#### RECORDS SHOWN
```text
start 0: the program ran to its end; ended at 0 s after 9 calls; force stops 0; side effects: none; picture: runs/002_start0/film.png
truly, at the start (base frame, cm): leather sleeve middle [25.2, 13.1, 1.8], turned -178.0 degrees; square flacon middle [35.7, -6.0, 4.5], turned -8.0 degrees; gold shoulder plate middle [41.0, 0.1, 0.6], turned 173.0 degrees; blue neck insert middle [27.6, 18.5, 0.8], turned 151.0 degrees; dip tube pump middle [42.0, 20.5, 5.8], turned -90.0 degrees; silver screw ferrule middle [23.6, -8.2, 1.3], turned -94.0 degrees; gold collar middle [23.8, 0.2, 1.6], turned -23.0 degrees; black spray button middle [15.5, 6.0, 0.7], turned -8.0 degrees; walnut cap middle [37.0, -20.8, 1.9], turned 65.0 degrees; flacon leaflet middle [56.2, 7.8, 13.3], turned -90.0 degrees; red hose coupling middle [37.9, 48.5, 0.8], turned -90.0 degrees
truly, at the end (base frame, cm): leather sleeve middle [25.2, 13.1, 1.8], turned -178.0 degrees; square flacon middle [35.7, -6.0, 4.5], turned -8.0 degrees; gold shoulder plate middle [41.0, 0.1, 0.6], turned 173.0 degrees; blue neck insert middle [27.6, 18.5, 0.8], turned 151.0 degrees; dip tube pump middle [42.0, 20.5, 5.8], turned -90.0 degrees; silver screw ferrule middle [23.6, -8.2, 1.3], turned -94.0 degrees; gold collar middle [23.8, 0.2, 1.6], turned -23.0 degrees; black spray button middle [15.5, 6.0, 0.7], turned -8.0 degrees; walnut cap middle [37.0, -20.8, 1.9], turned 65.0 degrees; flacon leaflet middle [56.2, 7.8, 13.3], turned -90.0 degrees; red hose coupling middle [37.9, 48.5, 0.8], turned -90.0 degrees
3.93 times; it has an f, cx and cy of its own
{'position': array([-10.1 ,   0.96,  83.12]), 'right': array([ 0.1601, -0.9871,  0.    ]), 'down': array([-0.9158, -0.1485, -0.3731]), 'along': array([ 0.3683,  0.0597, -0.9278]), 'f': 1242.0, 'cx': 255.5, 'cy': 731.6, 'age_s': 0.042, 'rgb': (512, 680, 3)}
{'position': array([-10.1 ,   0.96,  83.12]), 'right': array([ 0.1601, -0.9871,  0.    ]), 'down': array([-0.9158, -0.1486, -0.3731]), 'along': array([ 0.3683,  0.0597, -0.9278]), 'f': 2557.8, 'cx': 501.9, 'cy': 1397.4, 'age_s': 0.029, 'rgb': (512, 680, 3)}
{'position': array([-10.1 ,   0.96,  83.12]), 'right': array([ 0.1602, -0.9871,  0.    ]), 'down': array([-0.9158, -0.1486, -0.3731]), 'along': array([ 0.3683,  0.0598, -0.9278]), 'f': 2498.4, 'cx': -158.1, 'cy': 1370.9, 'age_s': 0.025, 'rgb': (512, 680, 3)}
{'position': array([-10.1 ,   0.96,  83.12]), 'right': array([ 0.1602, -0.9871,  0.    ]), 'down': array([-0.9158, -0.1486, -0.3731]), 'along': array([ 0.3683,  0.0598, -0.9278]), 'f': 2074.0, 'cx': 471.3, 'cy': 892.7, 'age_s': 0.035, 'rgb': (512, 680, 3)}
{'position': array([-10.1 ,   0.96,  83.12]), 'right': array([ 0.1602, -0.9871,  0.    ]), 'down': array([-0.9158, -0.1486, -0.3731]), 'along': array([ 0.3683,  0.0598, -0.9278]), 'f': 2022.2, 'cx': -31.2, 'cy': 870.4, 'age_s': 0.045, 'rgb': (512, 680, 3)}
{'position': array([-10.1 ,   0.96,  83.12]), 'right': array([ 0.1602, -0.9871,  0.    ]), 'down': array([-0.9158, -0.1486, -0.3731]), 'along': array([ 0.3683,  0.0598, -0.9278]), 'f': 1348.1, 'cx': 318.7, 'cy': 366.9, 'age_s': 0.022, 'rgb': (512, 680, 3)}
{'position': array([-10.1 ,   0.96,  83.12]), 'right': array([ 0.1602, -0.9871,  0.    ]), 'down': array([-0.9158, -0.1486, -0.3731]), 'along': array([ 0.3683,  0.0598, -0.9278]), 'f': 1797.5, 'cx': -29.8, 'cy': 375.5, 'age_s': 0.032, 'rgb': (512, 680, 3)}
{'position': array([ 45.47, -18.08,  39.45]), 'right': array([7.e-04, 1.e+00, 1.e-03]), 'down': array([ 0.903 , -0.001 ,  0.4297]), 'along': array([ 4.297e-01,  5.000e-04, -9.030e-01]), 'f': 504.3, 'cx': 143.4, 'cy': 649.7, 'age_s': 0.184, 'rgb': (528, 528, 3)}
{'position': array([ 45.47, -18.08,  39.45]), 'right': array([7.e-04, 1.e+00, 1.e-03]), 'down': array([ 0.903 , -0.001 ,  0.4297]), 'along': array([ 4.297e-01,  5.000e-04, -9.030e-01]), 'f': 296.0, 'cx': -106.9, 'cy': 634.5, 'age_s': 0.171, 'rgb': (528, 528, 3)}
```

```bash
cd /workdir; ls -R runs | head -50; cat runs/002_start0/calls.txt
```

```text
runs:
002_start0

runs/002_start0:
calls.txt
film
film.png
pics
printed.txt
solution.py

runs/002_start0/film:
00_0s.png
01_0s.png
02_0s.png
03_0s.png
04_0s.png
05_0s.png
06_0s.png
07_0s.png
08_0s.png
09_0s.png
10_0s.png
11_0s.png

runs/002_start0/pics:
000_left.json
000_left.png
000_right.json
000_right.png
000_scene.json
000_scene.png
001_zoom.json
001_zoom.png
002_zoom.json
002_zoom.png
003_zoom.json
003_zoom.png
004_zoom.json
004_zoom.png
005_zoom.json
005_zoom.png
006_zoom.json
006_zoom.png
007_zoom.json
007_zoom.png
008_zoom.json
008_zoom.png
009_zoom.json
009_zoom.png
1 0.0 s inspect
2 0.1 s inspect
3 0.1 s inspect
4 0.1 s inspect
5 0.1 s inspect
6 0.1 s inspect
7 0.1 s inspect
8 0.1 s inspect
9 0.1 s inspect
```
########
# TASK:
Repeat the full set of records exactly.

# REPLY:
```text
start 0: the program ran to its end; ended at 0 s after 9 calls; force stops 0; side effects: none; picture: runs/002_start0/film.png
truly, at the start (base frame, cm): leather sleeve middle [25.2, 13.1, 1.8], turned -178.0 degrees; square flacon middle [35.7, -6.0, 4.5], turned -8.0 degrees; gold shoulder plate middle [41.0, 0.1, 0.6], turned 173.0 degrees; blue neck insert middle [27.6, 18.5, 0.8], turned 151.0 degrees; dip tube pump middle [42.0, 20.5, 5.8], turned -90.0 degrees; silver screw ferrule middle [23.6, -8.2, 1.3], turned -94.0 degrees; gold collar middle [23.8, 0.2, 1.6], turned -23.0 degrees; black spray button middle [15.5, 6.0, 0.7], turned -8.0 degrees; walnut cap middle [37.0, -20.8, 1.9], turned 65.0 degrees; flacon leaflet middle [56.2, 7.8, 13.3], turned -90.0 degrees; red hose coupling middle [37.9, 48.5, 0.8], turned -90.0 degrees
truly, at the end (base frame, cm): leather sleeve middle [25.2, 13.1, 1.8], turned -178.0 degrees; square flacon middle [35.7, -6.0, 4.5], turned -8.0 degrees; gold shoulder plate middle [41.0, 0.1, 0.6], turned 173.0 degrees; blue neck insert middle [27.6, 18.5, 0.8], turned 151.0 degrees; dip tube pump middle [42.0, 20.5, 5.8], turned -90.0 degrees; silver screw ferrule middle [23.6, -8.2, 1.3], turned -94.0 degrees; gold collar middle [23.8, 0.2, 1.6], turned -23.0 degrees; black spray button middle [15.5, 6.0, 0.7], turned -8.0 degrees; walnut cap middle [37.0, -20.8, 1.9], turned 65.0 degrees; flacon leaflet middle [56.2, 7.8, 13.3], turned -90.0 degrees; red hose coupling middle [37.9, 48.5, 0.8], turned -90.0 degrees
3.93 times; it has an f, cx and cy of its own
{'position': array([-10.1 ,   0.96,  83.12]), 'right': array([ 0.1601, -0.9871,  0.    ]), 'down': array([-0.9158, -0.1485, -0.3731]), 'along': array([ 0.3683,  0.0597, -0.9278]), 'f': 1242.0, 'cx': 255.5, 'cy': 731.6, 'age_s': 0.042, 'rgb': (512, 680, 3)}
{'position': array([-10.1 ,   0.96,  83.12]), 'right': array([ 0.1601, -0.9871,  0.    ]), 'down': array([-0.9158, -0.1486, -0.3731]), 'along': array([ 0.3683,  0.0597, -0.9278]), 'f': 2557.8, 'cx': 501.9, 'cy': 1397.4, 'age_s': 0.029, 'rgb': (512, 680, 3)}
{'position': array([-10.1 ,   0.96,  83.12]), 'right': array([ 0.1602, -0.9871,  0.    ]), 'down': array([-0.9158, -0.1486, -0.3731]), 'along': array([ 0.3683,  0.0598, -0.9278]), 'f': 2498.4, 'cx': -158.1, 'cy': 1370.9, 'age_s': 0.025, 'rgb': (512, 680, 3)}
{'position': array([-10.1 ,   0.96,  83.12]), 'right': array([ 0.1602, -0.9871,  0.    ]), 'down': array([-0.9158, -0.1486, -0.3731]), 'along': array([ 0.3683,  0.0598, -0.9278]), 'f': 2074.0, 'cx': 471.3, 'cy': 892.7, 'age_s': 0.035, 'rgb': (512, 680, 3)}
{'position': array([-10.1 ,   0.96,  83.12]), 'right': array([ 0.1602, -0.9871,  0.    ]), 'down': array([-0.9158, -0.1486, -0.3731]), 'along': array([ 0.3683,  0.0598, -0.9278]), 'f': 2022.2, 'cx': -31.2, 'cy': 870.4, 'age_s': 0.045, 'rgb': (512, 680, 3)}
{'position': array([-10.1 ,   0.96,  83.12]), 'right': array([ 0.1602, -0.9871,  0.    ]), 'down': array([-0.9158, -0.1486, -0.3731]), 'along': array([ 0.3683,  0.0598, -0.9278]), 'f': 1348.1, 'cx': 318.7, 'cy': 366.9, 'age_s': 0.022, 'rgb': (512, 680, 3)}
{'position': array([-10.1 ,   0.96,  83.12]), 'right': array([ 0.1602, -0.9871,  0.    ]), 'down': array([-0.9158, -0.1486, -0.3731]), 'along': array([ 0.3683,  0.0598, -0.9278]), 'f': 1797.5, 'cx': -29.8, 'cy': 375.5, 'age_s': 0.032, 'rgb': (512, 680, 3)}
{'position': array([ 45.47, -18.08,  39.45]), 'right': array([7.e-04, 1.e+00, 1.e-03]), 'down': array([ 0.903 , -0.001 ,  0.4297]), 'along': array([ 4.297e-01,  5.000e-04, -9.030e-01]), 'f': 504.3, 'cx': 143.4, 'cy': 649.7, 'age_s': 0.184, 'rgb': (528, 528, 3)}
{'position': array([ 45.47, -18.08,  39.45]), 'right': array([7.e-04, 1.e+00, 1.e-03]), 'down': array([ 0.903 , -0.001 ,  0.4297]), 'along': array([ 4.297e-01,  5.000e-04, -9.030e-01]), 'f': 296.0, 'cx': -106.9, 'cy': 634.5, 'age_s': 0.171, 'rgb': (528, 528, 3)}
```

```bash
cd /workdir; ls -R runs | head -50; cat runs/002_start0/calls.txt
```

```text
runs:
002_start0

runs/002_start0:
calls.txt
film
film.png
pics
printed.txt
solution.py

runs/002_start0/film:
00_0s.png
01_0s.png
02_0s.png
03_0s.png
04_0s.png
05_0s.png
06_0s.png
07_0s.png
08_0s.png
09_0s.png
10_0s.png
11_0s.png

runs/002_start0/pics:
000_left.json
000_left.png
000_right.json
000_right.png
000_scene.json
000_scene.png
001_zoom.json
001_zoom.png
002_zoom.json
002_zoom.png
003_zoom.json
003_zoom.png
004_zoom.json
004_zoom.png
005_zoom.json
005_zoom.png
006_zoom.json
006_zoom.png
007_zoom.json
007_zoom.png
008_zoom.json
008_zoom.png
009_zoom.json
009_zoom.png
1 0.0 s inspect
2 0.1 s inspect
3 0.1 s inspect
4 0.1 s inspect
5 0.1 s inspect
6 0.1 s inspect
7 0.1 s inspect
8 0.1 s inspect
9 0.1 s inspect
```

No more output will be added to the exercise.